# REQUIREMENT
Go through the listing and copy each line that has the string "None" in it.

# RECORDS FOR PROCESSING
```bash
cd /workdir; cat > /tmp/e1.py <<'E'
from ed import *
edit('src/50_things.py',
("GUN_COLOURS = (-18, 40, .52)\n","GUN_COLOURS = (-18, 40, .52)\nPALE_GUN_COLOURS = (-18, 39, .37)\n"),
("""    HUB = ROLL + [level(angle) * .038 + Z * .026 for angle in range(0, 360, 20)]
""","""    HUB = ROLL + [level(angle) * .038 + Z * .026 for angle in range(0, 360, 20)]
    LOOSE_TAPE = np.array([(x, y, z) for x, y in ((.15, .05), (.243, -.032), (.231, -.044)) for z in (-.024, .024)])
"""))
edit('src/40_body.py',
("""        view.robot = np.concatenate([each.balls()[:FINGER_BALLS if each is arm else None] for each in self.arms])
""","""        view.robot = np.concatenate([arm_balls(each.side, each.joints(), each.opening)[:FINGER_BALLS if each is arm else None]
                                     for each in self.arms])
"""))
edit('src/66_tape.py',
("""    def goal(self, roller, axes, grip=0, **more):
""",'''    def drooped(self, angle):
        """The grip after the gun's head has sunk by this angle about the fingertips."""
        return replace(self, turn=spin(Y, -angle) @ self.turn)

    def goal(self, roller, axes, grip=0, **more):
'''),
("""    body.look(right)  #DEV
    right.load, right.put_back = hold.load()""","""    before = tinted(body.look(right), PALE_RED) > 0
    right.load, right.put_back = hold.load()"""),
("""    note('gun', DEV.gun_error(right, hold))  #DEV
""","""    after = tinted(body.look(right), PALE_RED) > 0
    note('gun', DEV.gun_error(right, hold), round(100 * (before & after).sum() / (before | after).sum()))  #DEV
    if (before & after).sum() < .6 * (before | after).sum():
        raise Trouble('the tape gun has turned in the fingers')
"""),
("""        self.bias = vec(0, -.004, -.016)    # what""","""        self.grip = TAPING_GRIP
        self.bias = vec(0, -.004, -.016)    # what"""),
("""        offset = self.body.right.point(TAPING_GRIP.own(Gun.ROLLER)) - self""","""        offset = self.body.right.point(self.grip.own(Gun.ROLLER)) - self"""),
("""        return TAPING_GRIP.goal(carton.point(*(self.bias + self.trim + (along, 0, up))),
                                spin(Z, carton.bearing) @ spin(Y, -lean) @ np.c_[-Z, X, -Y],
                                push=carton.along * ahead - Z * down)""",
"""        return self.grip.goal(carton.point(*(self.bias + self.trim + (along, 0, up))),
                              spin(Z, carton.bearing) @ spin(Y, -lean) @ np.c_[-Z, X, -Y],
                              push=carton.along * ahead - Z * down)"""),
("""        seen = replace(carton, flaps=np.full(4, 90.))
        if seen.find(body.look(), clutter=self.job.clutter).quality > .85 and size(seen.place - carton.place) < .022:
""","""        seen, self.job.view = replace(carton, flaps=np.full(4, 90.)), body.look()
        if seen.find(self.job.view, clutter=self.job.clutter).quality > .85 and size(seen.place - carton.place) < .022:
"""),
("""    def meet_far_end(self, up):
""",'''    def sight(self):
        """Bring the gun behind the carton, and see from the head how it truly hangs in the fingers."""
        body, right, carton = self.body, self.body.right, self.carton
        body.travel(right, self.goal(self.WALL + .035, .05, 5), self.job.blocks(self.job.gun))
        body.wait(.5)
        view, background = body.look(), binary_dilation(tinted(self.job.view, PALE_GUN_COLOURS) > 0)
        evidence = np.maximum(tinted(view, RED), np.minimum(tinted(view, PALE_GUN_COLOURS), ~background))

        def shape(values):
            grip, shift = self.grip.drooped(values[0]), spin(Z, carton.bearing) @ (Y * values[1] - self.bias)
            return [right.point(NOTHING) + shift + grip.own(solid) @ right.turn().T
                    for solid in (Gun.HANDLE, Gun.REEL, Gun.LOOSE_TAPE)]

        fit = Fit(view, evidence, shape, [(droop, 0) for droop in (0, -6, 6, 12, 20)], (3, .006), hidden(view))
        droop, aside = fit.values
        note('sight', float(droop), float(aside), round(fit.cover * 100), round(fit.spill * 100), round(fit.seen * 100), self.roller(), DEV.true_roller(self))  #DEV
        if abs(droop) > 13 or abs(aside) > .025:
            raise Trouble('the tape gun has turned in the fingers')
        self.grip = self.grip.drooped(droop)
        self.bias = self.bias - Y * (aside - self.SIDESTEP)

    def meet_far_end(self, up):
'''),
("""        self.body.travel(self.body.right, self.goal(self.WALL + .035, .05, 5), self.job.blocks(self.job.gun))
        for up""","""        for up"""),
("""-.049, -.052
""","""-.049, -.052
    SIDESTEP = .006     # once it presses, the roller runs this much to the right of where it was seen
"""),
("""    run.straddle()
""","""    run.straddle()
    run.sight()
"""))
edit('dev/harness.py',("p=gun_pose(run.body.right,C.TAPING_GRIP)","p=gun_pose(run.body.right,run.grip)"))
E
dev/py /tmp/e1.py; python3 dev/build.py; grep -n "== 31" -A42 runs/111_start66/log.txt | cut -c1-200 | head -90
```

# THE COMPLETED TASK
("""        view.robot = np.concatenate([each.balls()[:FINGER_BALLS if each is arm else None] for each in self.arms])
""","""        view.robot = np.concatenate([arm_balls(each.side, each.joints(), each.opening)[:FINGER_BALLS if each is arm else None]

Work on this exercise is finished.